A new study report has suggested that the Milky Way galaxy, in which we live, will collide with the Large Magellanic Cloud (LMC), much earlier than previously thought. Earlier, researchers had found that spiral galaxy Andromeda will plow into the milky way in a cosmic collision event that will happen about five billion years from now.
However, the new study report suggests that the gigantic collision with Large Magellanic Cloud will happen within the next 2.5 billion years, much earlier than the expected epic Andromeda event.
Milky Way to devour Large Magellanic Cloud
Milky Way which is more than 1,00,000 light-years wide is much bigger and mightier than the LMC. The LMC is just 14,000 light-years wide, and when these two space entities collide, the Milky Way will eat the Large Magellanic Cloud without any kindness.
The research report published in the journal, Monthly Notices of the Royal Astronomical Society, revealed that this cosmic collision will create real havoc on our galaxy.
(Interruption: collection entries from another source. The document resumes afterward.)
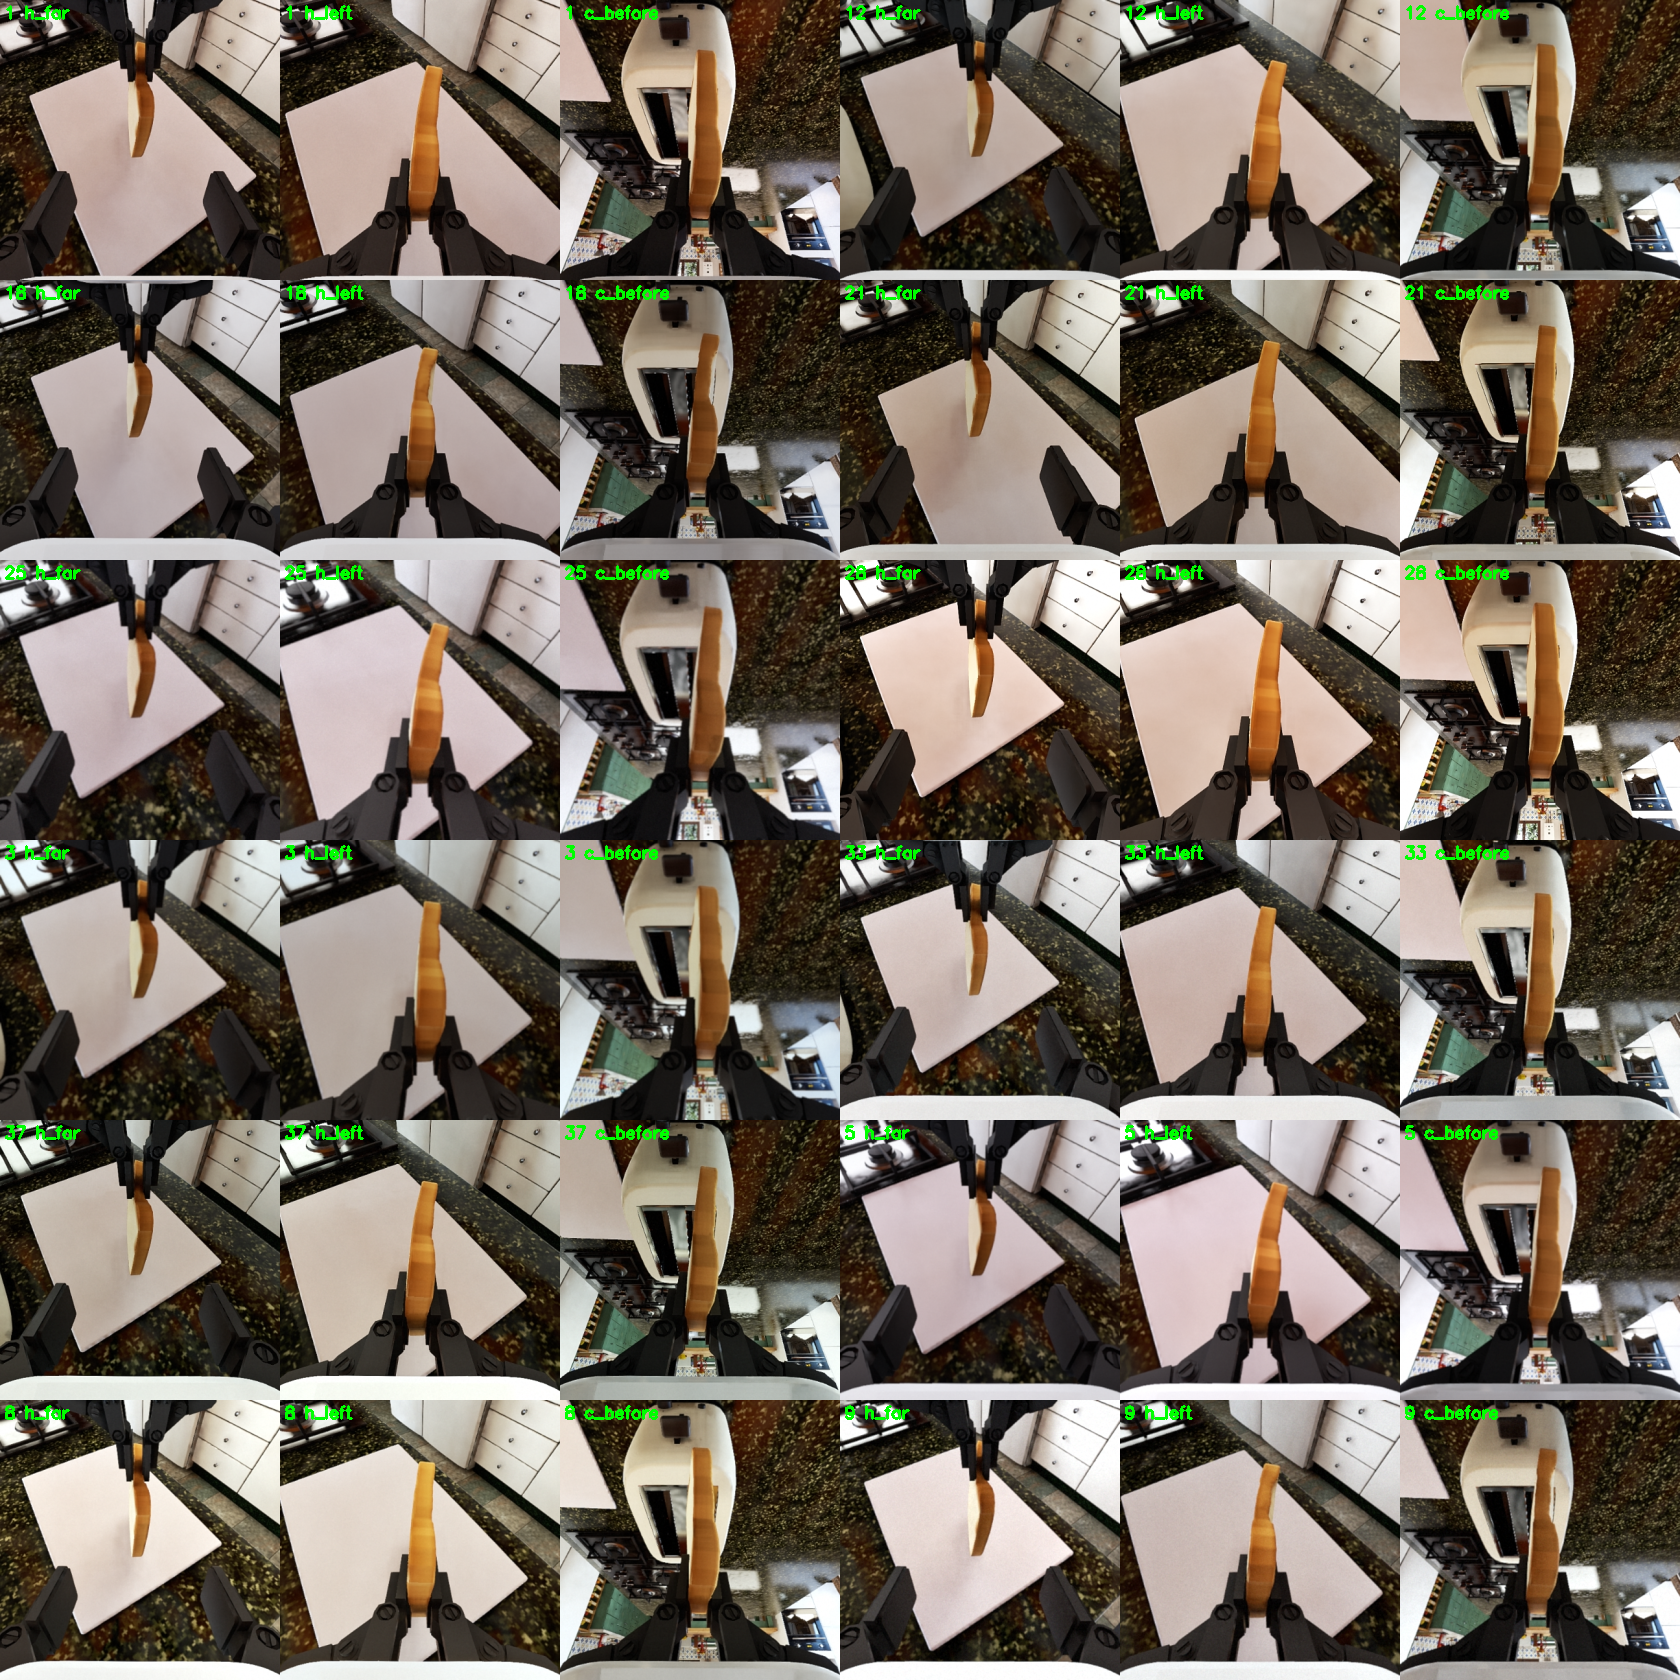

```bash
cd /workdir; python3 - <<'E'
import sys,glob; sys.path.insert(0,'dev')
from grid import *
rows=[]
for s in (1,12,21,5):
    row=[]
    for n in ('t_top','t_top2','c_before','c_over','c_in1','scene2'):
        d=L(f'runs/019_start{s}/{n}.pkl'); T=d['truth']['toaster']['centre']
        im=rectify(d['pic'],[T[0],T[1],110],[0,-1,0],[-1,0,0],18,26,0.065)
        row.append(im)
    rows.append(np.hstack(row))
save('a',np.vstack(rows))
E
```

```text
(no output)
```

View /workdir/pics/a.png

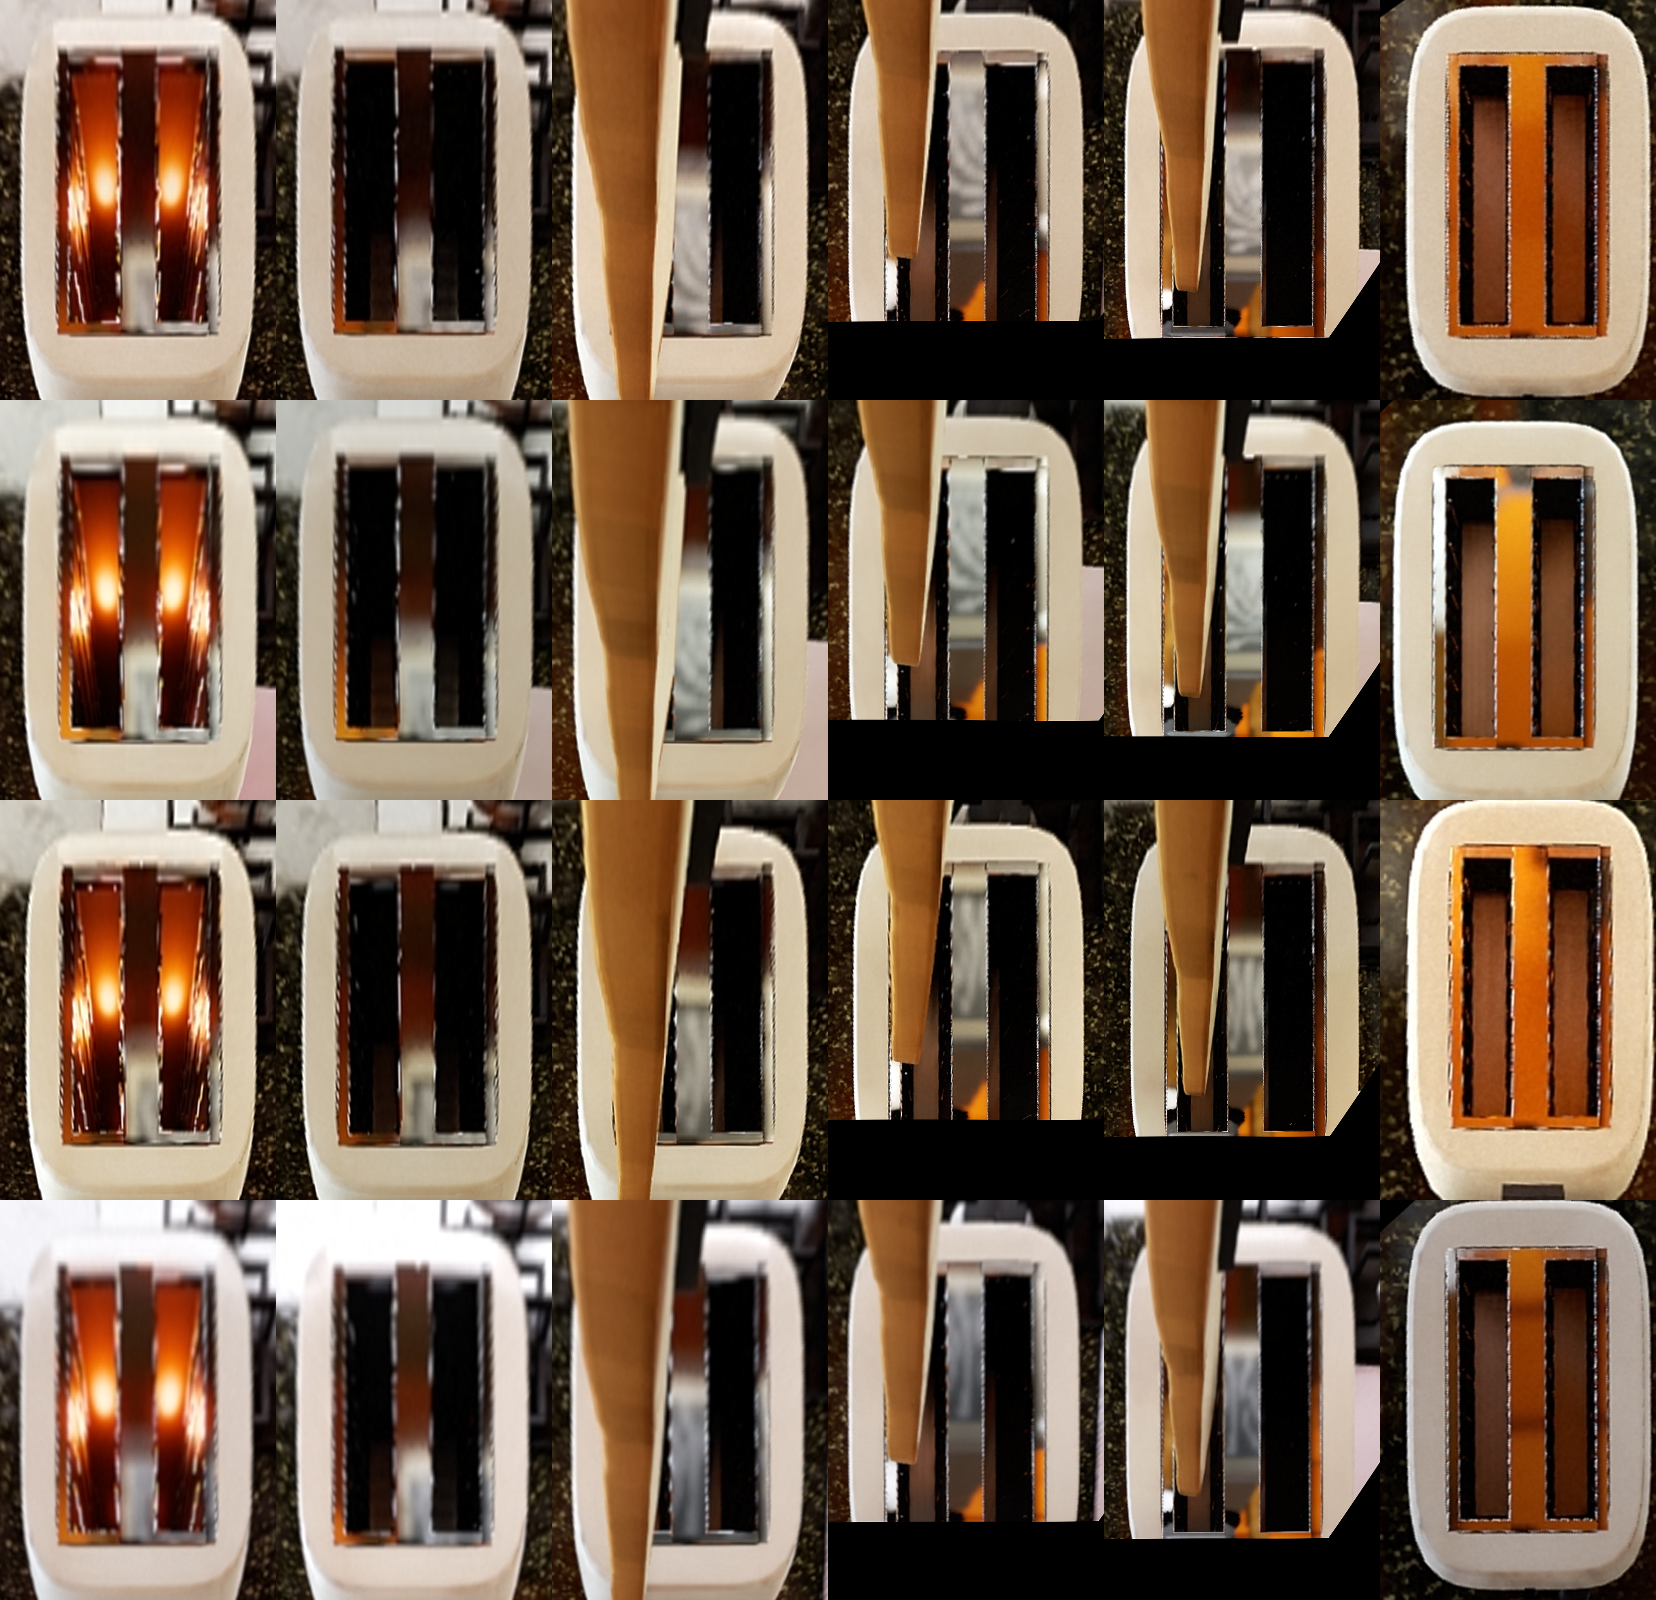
"The destruction of the Large Magellanic Cloud, as it is devoured by the Milky Way, will wreak havoc with our galaxy, waking up the black hole that lives at its center and turning our galaxy into an active galactic nucleus or quasar. This phenomenon will generate powerful jets of high-energy radiation emanating from just outside the black hole," said Marius Cautun, a postdoctoral fellow at the Institute for Computational Cosmology at Durham University in a recently issued statement.
It should be noted that this supermassive black hole named Sagittarius A is about 4 million times the size of the sun.
Should humans worry?
Marius Cautun revealed that these powerful jets of high-energy radiation will not affect the solar system in which we live in. Even though gravitational interactions triggered by the merger could fling the solar system to the intergalactic space, Cautun claimed that the chances of this possibility are very low.
As per researchers, the distances between the stars are too vast for even a gigantic galactic smashup to affect the stability of the solar system.